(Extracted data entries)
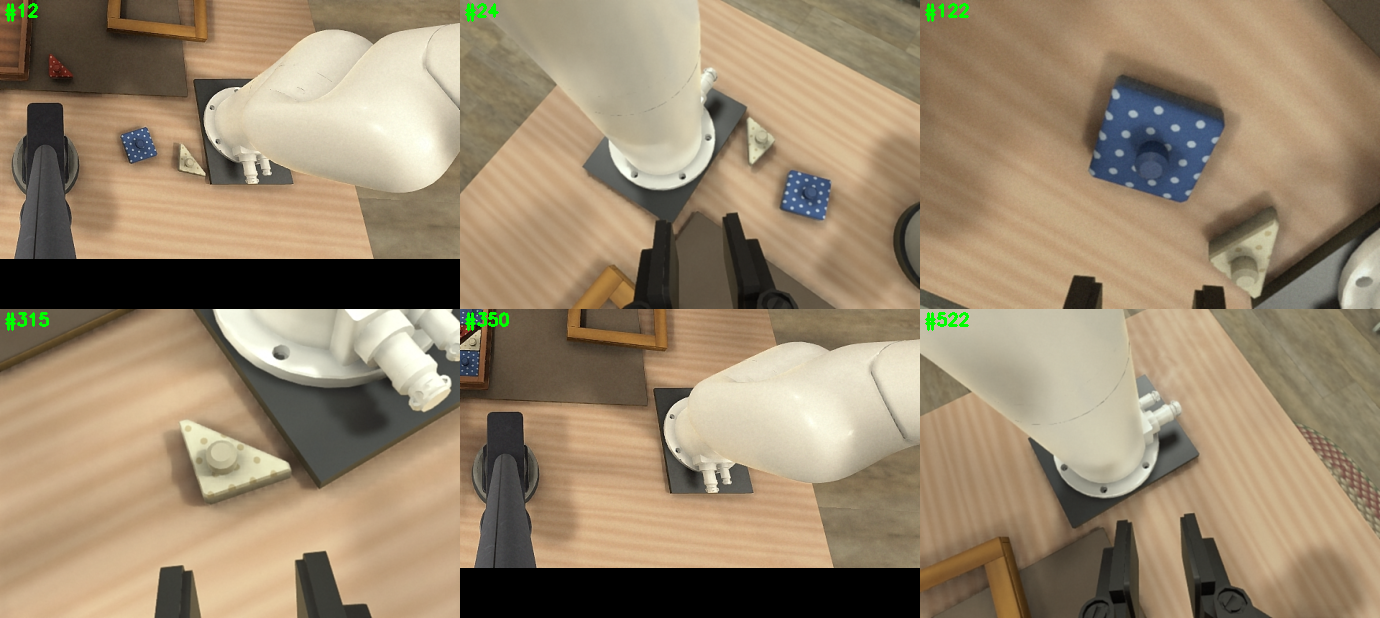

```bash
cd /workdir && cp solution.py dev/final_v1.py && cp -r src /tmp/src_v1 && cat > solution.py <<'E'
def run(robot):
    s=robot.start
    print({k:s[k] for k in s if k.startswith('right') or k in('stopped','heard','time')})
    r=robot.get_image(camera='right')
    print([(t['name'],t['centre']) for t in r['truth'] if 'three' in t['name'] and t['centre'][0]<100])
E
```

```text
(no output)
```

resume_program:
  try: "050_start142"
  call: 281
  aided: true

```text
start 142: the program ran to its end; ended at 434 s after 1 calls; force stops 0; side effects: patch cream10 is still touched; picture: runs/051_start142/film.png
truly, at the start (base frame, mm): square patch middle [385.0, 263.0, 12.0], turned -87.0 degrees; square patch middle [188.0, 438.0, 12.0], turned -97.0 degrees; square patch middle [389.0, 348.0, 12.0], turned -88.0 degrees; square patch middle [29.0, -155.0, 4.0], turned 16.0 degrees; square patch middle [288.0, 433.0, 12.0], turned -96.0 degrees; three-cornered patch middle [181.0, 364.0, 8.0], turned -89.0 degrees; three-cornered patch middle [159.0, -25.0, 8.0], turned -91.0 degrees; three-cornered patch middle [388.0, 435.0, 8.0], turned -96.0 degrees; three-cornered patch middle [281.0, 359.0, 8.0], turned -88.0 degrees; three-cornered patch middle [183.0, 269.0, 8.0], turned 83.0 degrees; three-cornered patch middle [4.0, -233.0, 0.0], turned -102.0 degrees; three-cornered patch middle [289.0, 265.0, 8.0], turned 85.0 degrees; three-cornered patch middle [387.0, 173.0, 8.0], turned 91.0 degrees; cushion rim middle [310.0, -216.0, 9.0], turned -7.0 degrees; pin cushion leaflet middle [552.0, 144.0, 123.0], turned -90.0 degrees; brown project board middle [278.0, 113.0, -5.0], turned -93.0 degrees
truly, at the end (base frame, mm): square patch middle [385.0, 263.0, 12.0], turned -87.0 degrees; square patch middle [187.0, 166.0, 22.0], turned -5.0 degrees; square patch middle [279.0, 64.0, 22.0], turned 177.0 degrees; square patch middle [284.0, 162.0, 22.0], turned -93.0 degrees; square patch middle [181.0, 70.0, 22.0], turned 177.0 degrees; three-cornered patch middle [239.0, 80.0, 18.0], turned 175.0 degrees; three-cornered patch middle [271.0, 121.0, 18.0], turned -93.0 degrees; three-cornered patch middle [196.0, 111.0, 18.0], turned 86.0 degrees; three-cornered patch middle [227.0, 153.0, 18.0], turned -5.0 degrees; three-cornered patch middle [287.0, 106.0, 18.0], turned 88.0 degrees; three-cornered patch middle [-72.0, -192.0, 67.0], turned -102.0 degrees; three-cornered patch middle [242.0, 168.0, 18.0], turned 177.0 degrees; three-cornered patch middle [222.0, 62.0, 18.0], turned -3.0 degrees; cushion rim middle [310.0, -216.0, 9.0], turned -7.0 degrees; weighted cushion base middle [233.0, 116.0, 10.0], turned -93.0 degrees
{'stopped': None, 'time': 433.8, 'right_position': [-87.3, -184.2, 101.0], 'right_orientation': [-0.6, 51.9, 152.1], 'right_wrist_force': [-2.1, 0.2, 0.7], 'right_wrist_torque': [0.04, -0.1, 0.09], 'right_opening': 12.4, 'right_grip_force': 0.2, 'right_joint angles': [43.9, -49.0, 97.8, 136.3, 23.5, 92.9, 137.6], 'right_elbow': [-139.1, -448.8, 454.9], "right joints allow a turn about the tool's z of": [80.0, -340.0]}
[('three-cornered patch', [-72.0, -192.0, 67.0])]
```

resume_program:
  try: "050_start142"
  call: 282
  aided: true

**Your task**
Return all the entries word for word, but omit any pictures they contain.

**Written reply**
```bash
cd /workdir && cp solution.py dev/final_v1.py && cp -r src /tmp/src_v1 && cat > solution.py <<'E'
def run(robot):
    s=robot.start
    print({k:s[k] for k in s if k.startswith('right') or k in('stopped','heard','time')})
    r=robot.get_image(camera='right')
    print([(t['name'],t['centre']) for t in r['truth'] if 'three' in t['name'] and t['centre'][0]<100])
E
```

```text
(no output)
```

resume_program:
  try: "050_start142"
  call: 281
  aided: true

```text
start 142: the program ran to its end; ended at 434 s after 1 calls; force stops 0; side effects: patch cream10 is still touched; picture: runs/051_start142/film.png
truly, at the start (base frame, mm): square patch middle [385.0, 263.0, 12.0], turned -87.0 degrees; square patch middle [188.0, 438.0, 12.0], turned -97.0 degrees; square patch middle [389.0, 348.0, 12.0], turned -88.0 degrees; square patch middle [29.0, -155.0, 4.0], turned 16.0 degrees; square patch middle [288.0, 433.0, 12.0], turned -96.0 degrees; three-cornered patch middle [181.0, 364.0, 8.0], turned -89.0 degrees; three-cornered patch middle [159.0, -25.0, 8.0], turned -91.0 degrees; three-cornered patch middle [388.0, 435.0, 8.0], turned -96.0 degrees; three-cornered patch middle [281.0, 359.0, 8.0], turned -88.0 degrees; three-cornered patch middle [183.0, 269.0, 8.0], turned 83.0 degrees; three-cornered patch middle [4.0, -233.0, 0.0], turned -102.0 degrees; three-cornered patch middle [289.0, 265.0, 8.0], turned 85.0 degrees; three-cornered patch middle [387.0, 173.0, 8.0], turned 91.0 degrees; cushion rim middle [310.0, -216.0, 9.0], turned -7.0 degrees; pin cushion leaflet middle [552.0, 144.0, 123.0], turned -90.0 degrees; brown project board middle [278.0, 113.0, -5.0], turned -93.0 degrees
truly, at the end (base frame, mm): square patch middle [385.0, 263.0, 12.0], turned -87.0 degrees; square patch middle [187.0, 166.0, 22.0], turned -5.0 degrees; square patch middle [279.0, 64.0, 22.0], turned 177.0 degrees; square patch middle [284.0, 162.0, 22.0], turned -93.0 degrees; square patch middle [181.0, 70.0, 22.0], turned 177.0 degrees; three-cornered patch middle [239.0, 80.0, 18.0], turned 175.0 degrees; three-cornered patch middle [271.0, 121.0, 18.0], turned -93.0 degrees; three-cornered patch middle [196.0, 111.0, 18.0], turned 86.0 degrees; three-cornered patch middle [227.0, 153.0, 18.0], turned -5.0 degrees; three-cornered patch middle [287.0, 106.0, 18.0], turned 88.0 degrees; three-cornered patch middle [-72.0, -192.0, 67.0], turned -102.0 degrees; three-cornered patch middle [242.0, 168.0, 18.0], turned 177.0 degrees; three-cornered patch middle [222.0, 62.0, 18.0], turned -3.0 degrees; cushion rim middle [310.0, -216.0, 9.0], turned -7.0 degrees; weighted cushion base middle [233.0, 116.0, 10.0], turned -93.0 degrees
{'stopped': None, 'time': 433.8, 'right_position': [-87.3, -184.2, 101.0], 'right_orientation': [-0.6, 51.9, 152.1], 'right_wrist_force': [-2.1, 0.2, 0.7], 'right_wrist_torque': [0.04, -0.1, 0.09], 'right_opening': 12.4, 'right_grip_force': 0.2, 'right_joint angles': [43.9, -49.0, 97.8, 136.3, 23.5, 92.9, 137.6], 'right_elbow': [-139.1, -448.8, 454.9], "right joints allow a turn about the tool's z of": [80.0, -340.0]}
[('three-cornered patch', [-72.0, -192.0, 67.0])]
```

resume_program:
  try: "050_start142"
  call: 282
  aided: true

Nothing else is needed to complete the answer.